Pianigiani ha plasmato la nuova squadra dopo aver cambiato molto mantenendo la mentalità vincente degli ultimi anni; in difesa i biancoverdi hanno chiuso con una puntualità incredibile togliendo tutte le prime opzioni offensive cercate da Hawkins e compagni, costringendoli a tiri forzati e a faticare tantissimo per trovare qualche tiro aperto. In attacco poi McCalebb (24 punti, 5 rimbalzi, 6 assist e 4 recuperi in 23 minuti) ha spaccato la partita all’inizio con alcuni contropiedi e penetrazioni ad una velocità-potenza impressionanti, Kaukenas (18) è stato come spesso succede il leader della squadra trovando canestri in tutti i modi possibili; poi chi esce dalla panchina ha dato un grandissimo contributo: Lavrinovic (16), Aradori (9 e 3 rimbalzi), Carraretto (6 e 3 recuperi).
Per i milanesi, battuti su quella che di solito è la loro prerogativa, cioè le palle recuperate (16-9 in favore dei padroni di casa) ci sono i 13 punti di Mancinelli e i 10 di Rocca e Van Den Spiegel.
Intanto ieri si sono giocati altri due anticipi importanti per la classifica perchè vedevano impegnate squadre come Cantù che cerca le prime posizioni, come Caserta che non è ancora riuscita a confermarsi ai livelli della passata stagione e come Cremona e Sassari, due squadre che stanno facendo bene nonostante i pronostici di inizio anno non le vedessero proprio tra le squadre sorpresa.
Ma vediamo le due partite in dettaglio:
Bennet Cantù - Dinamo Sassari 98-77
I Brianzoli dopo una settimana difficile che li aveva visti perdere prima in campionato (a Caserta) e poi in EuroCup (in Olanda), ritrovano il sentiero giusto producendo una partita davvero di alto livello fin dalla palla a due.
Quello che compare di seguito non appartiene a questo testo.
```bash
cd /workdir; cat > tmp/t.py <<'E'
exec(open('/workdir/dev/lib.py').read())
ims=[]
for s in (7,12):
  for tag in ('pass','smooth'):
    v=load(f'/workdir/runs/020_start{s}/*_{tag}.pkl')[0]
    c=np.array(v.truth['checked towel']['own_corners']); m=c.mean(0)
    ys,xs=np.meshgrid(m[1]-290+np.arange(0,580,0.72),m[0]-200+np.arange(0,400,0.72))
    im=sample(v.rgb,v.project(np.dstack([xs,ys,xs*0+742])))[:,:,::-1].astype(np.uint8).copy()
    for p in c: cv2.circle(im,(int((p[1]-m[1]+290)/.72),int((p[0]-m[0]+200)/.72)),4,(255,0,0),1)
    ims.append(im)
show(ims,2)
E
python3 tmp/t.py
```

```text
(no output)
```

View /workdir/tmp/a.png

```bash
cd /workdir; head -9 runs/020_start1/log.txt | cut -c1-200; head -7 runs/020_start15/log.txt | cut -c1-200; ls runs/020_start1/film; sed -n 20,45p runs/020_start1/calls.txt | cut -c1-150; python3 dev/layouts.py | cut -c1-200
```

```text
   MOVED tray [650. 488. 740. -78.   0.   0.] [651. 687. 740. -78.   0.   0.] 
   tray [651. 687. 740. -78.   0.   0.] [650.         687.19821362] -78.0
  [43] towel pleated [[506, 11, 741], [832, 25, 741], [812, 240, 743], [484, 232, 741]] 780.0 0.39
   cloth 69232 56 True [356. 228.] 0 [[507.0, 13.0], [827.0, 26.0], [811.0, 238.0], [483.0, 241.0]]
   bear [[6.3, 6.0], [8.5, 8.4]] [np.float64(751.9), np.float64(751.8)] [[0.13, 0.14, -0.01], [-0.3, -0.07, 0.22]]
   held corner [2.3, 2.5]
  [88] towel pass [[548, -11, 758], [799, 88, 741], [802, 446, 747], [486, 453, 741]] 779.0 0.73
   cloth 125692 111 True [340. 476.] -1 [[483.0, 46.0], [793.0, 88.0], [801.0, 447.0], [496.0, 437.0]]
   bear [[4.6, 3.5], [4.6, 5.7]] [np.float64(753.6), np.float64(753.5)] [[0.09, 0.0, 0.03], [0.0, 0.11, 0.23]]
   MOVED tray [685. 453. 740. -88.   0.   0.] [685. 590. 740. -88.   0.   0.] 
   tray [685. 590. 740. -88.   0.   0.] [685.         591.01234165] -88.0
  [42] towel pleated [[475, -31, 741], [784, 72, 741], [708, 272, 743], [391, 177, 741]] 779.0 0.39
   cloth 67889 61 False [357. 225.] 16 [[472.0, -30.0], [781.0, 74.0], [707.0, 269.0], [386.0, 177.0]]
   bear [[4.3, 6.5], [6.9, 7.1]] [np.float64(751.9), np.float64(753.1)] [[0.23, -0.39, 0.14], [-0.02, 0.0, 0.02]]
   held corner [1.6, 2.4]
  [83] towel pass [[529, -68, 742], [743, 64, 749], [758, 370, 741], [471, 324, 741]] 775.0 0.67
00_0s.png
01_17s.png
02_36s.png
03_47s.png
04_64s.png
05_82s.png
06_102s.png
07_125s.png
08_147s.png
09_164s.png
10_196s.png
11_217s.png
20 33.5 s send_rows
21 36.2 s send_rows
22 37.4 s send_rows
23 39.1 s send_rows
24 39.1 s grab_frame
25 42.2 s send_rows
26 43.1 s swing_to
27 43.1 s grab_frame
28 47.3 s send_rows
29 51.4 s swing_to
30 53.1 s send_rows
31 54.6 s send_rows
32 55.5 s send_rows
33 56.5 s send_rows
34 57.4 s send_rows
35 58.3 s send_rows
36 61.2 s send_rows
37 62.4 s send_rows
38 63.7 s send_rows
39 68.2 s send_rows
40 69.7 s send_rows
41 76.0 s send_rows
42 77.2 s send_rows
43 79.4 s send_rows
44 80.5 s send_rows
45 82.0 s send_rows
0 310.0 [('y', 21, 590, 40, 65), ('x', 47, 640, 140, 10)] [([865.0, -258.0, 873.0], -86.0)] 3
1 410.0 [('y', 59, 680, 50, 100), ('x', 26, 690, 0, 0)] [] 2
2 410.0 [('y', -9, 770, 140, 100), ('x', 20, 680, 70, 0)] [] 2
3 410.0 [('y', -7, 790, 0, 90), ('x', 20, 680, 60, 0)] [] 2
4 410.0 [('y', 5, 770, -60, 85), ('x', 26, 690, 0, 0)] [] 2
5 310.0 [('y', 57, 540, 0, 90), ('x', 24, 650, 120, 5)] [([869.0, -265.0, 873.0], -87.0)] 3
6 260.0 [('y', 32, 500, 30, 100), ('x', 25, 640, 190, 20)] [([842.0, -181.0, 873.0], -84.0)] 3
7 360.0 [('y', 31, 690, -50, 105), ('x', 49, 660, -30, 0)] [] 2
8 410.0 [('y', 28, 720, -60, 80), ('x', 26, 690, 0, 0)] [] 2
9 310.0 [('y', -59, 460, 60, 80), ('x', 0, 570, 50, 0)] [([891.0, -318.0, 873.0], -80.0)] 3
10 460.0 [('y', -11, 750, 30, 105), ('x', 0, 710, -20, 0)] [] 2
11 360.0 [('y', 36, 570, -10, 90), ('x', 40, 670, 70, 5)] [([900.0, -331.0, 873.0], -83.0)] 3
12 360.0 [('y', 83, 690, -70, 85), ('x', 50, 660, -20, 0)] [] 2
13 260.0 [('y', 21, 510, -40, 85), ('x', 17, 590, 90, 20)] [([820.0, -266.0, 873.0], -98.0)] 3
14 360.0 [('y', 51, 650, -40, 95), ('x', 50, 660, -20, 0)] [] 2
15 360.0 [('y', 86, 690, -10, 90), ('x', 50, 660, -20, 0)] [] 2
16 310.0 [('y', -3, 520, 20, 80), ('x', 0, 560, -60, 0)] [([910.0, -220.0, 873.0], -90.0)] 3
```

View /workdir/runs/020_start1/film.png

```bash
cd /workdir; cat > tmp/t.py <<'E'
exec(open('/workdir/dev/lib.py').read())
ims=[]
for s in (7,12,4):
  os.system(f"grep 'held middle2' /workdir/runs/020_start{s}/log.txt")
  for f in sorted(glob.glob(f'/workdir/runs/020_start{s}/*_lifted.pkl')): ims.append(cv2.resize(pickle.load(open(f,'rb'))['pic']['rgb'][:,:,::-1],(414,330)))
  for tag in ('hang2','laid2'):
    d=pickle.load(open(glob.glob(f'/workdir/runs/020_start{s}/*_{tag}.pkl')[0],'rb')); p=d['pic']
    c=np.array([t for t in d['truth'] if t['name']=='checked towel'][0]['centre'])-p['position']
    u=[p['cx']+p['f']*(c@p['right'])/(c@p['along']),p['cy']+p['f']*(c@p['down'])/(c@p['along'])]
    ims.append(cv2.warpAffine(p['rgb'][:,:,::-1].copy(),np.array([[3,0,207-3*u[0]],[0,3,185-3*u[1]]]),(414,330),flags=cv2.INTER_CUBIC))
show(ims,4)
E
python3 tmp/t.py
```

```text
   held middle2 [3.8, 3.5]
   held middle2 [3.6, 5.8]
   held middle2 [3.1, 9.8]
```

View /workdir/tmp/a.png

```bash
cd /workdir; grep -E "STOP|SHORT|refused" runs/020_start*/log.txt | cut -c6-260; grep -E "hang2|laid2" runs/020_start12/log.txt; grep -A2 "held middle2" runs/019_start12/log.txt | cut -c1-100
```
L’approccio dei ragazzi di Trinchieri infatti risulta decisivo, ed il primo quarto si conclude con un significativo 24-10. Nel secondo quarto una terrificante raffica di Markoishvili (13 con 3/3 da tre in questo periodo) chiude di fatto la gara mandando le squadre negli spogliatoi sul 50-29! Al rientro in campo James White prova a caricarsi Sassari sulle spalle infilando 20 dei suoi 27 punti nella seconda metà di gara: tutto inutile, Green (16), Micov (12) e un devastante Leunen (20 e 30 di valutazione) non lasciano speranze agli isolani. Per la Dinamo ci sono anche i 14 punti di Brian Sacchetti, come detto però inutili ai fini del risultato.
Cantù sale così a quota 10 in classifica confermandosi una delle compagini più solide del campionato.
A quota 10 troviamo però anche Cremona capace di battere Caserta con un grande ultimo quarto dominato dalla coppia balcanica Sekulic-Milic che segna 16 dei 18 punti della squadra. Proprio lo sloveno ex Pesaro è l’MVP della gara con 22 punti, 13 rimbalzi e 35 di valutazione. La Pepsi paga l’ennesima serata storta al tiro: con il 39% da 2 ed il 20% da tre non si va molto lontano, soprattutto contro una Vanoli-Braga in forma straordinaria che si candida ad una stagione da playoff. Per coach Sacripanti ci sono i 15 punti di Di Bella, miglior marcatore dei suoi, ma sparano a salve i tre leader americani: Jones 11 con 5/14, Ere 5 con 2/9, Bowers 10 con 2/9.